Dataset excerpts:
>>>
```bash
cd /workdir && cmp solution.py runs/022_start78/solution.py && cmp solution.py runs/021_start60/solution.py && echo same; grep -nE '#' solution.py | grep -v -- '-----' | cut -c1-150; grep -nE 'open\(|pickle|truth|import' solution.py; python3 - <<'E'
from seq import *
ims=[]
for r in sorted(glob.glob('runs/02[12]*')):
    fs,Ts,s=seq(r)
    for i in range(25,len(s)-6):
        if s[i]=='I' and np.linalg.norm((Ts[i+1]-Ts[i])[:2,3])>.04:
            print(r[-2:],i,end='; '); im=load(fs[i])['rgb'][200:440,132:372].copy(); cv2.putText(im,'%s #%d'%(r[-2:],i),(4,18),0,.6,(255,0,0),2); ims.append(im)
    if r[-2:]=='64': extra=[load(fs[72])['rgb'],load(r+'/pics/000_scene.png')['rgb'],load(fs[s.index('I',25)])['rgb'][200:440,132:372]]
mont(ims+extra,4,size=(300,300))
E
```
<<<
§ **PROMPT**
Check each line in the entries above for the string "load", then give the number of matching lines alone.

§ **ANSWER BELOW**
2